We'll start by writing a function that sets up the components we're going to want to save.
import jax
from feedbax.task import SimpleReaches
from feedbax.xabdeef.losses import simple_reach_loss
from feedbax.xabdeef.models import point_mass_nn
# The leading asterisk forces all the arguments to be passed as keyword arguments
def setup(*, workspace, n_steps, dt, hidden_size, key):
task = SimpleReaches(
loss_func=simple_reach_loss(),
workspace=workspace,
n_steps=n_steps
)
model = point_mass_nn(task, dt=dt, hidden_size=hidden_size, key=key)
return task, model
Use this function to construct task and model objects.

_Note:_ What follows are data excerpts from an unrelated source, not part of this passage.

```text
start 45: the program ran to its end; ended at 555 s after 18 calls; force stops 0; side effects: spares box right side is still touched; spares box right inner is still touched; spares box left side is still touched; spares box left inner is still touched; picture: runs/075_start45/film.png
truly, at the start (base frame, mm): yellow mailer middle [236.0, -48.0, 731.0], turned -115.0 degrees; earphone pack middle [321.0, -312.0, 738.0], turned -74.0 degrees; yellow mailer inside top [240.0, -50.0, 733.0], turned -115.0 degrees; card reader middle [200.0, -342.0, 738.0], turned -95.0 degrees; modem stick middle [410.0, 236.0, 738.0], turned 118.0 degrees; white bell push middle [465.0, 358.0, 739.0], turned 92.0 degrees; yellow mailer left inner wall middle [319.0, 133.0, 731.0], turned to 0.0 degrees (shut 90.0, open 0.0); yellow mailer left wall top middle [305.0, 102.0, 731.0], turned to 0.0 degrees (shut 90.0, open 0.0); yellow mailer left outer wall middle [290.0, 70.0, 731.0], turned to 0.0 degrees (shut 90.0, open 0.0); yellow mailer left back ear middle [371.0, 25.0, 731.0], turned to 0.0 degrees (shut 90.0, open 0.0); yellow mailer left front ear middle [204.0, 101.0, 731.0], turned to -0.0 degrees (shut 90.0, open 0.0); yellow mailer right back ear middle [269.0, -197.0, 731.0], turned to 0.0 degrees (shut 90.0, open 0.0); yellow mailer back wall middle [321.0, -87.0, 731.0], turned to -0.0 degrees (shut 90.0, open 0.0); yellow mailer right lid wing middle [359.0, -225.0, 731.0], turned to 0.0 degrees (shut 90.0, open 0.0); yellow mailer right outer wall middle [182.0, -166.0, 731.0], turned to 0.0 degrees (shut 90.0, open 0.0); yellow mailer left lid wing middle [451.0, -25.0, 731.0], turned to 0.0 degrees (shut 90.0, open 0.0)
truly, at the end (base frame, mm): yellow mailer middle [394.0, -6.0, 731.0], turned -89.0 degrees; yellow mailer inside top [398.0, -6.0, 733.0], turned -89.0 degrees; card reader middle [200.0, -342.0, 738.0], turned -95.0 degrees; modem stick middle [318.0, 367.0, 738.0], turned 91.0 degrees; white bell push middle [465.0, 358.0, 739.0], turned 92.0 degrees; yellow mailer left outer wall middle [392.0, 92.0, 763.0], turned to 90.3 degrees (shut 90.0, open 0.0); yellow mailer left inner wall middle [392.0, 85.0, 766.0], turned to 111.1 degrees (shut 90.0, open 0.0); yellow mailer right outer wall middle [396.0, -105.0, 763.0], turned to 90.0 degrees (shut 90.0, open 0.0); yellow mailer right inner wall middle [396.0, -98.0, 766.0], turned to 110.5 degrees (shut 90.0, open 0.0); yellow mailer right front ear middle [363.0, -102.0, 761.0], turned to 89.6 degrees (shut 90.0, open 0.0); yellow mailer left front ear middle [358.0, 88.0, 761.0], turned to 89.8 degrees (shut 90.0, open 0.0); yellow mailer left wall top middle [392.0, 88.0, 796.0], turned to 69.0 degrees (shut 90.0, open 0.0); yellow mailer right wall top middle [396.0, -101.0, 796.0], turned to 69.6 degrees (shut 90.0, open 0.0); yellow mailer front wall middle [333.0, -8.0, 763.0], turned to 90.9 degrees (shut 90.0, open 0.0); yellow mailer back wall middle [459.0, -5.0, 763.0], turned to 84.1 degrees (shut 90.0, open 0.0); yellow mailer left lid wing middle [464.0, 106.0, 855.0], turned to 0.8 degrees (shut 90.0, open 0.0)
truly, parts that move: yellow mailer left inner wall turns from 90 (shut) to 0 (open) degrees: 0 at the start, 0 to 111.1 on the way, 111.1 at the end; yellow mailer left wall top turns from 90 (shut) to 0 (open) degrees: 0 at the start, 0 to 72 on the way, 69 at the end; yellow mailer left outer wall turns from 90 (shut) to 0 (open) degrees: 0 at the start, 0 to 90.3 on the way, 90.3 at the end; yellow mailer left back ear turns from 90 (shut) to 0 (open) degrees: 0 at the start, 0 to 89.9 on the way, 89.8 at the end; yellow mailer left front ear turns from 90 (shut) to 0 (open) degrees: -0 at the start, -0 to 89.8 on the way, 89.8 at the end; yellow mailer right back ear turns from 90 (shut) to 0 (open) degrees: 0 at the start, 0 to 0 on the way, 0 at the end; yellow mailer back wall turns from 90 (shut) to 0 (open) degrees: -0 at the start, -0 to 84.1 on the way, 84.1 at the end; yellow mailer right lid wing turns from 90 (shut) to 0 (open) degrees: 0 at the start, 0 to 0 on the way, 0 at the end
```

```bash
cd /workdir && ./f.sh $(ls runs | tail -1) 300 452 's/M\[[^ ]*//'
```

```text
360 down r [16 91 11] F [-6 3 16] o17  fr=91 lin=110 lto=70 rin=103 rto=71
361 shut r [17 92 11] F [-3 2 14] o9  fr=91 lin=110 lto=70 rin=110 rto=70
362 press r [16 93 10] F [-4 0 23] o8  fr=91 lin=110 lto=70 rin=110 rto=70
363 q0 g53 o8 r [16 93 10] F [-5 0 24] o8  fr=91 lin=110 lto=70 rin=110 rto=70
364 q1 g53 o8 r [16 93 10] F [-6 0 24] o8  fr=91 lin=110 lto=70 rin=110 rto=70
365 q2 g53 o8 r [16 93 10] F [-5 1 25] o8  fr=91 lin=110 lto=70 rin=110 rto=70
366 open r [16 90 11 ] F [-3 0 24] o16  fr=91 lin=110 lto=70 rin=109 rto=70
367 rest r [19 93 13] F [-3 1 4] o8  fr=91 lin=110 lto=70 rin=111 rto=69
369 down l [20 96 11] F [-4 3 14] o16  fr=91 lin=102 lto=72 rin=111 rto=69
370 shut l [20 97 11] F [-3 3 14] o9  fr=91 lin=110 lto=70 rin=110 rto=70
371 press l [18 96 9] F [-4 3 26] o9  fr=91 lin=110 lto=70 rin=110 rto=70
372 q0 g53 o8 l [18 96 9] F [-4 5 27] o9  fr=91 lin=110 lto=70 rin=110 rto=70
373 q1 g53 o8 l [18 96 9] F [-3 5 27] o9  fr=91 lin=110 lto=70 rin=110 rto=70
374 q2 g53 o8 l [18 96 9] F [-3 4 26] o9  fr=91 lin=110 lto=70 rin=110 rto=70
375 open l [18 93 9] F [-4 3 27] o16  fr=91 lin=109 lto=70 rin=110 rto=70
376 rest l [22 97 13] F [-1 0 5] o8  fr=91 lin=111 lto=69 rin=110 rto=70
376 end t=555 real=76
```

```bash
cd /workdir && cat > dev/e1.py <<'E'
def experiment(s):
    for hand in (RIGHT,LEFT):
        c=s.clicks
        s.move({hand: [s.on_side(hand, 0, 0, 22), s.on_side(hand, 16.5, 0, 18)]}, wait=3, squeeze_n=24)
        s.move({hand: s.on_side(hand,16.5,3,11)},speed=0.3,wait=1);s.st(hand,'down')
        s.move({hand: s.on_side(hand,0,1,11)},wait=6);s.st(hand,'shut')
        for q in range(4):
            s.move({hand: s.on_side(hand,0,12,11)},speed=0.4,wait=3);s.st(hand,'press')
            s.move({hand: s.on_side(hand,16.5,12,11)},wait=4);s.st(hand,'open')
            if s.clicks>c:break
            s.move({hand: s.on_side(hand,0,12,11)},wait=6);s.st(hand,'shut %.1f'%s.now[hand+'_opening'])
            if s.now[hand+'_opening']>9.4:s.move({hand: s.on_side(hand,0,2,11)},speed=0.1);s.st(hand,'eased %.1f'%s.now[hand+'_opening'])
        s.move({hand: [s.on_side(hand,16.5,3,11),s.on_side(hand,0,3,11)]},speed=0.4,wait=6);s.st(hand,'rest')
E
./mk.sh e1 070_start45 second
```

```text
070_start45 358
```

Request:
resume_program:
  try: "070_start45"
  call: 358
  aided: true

Let's keep all the arguments we pass to setup together in a dictionary called hyperparameters, since we'll want to save them along with the model.
hyperparameters = dict(
workspace=((-1., -1.), # Workspace bounds ((x_min, y_min), (x_max, y_max)
(1., 1.)),
n_steps=100, # Number of time steps per trial
dt=0.05, # Duration of a time step
hidden_size=50, # Number of units in the hidden layer of the controller
)
key_init, key_train, key_eval = jax.random.split(jax.random.PRNGKey(0), 3)
task, model = setup(**hyperparameters, key=key_init)
Now train the model to perform the task. We'll just do a short run of 500 batches, since in this case we're interested in whether a model can be successfully saved and reloaded, not whether it's fully converged on a solution.
import optax
from feedbax.train import TaskTrainer
trainer = TaskTrainer(
optimizer=optax.adam(learning_rate=1e-2)
)
model_trained, _ = trainer(
task=task,
model=model,
n_batches=500,
batch_size=250,
where_train=lambda model: model.step.net,
key=key_train,
)
Here's how we can save both the task and the trained model to a file.
from feedbax import save, load
save_path = "example_save.eqx"
save(
save_path,
(task, model_trained),
hyperparameters=hyperparameters,
)
Now, immediately load it again.
task_loaded, model_loaded = load(save_path, setup)
How does this work?
The short version is that setup is a reproducible way to construct our model and our task, which is reused by load to reconstruct them in exactly the same way, before replacing their parameters with the saved (trained) ones from the file created by save.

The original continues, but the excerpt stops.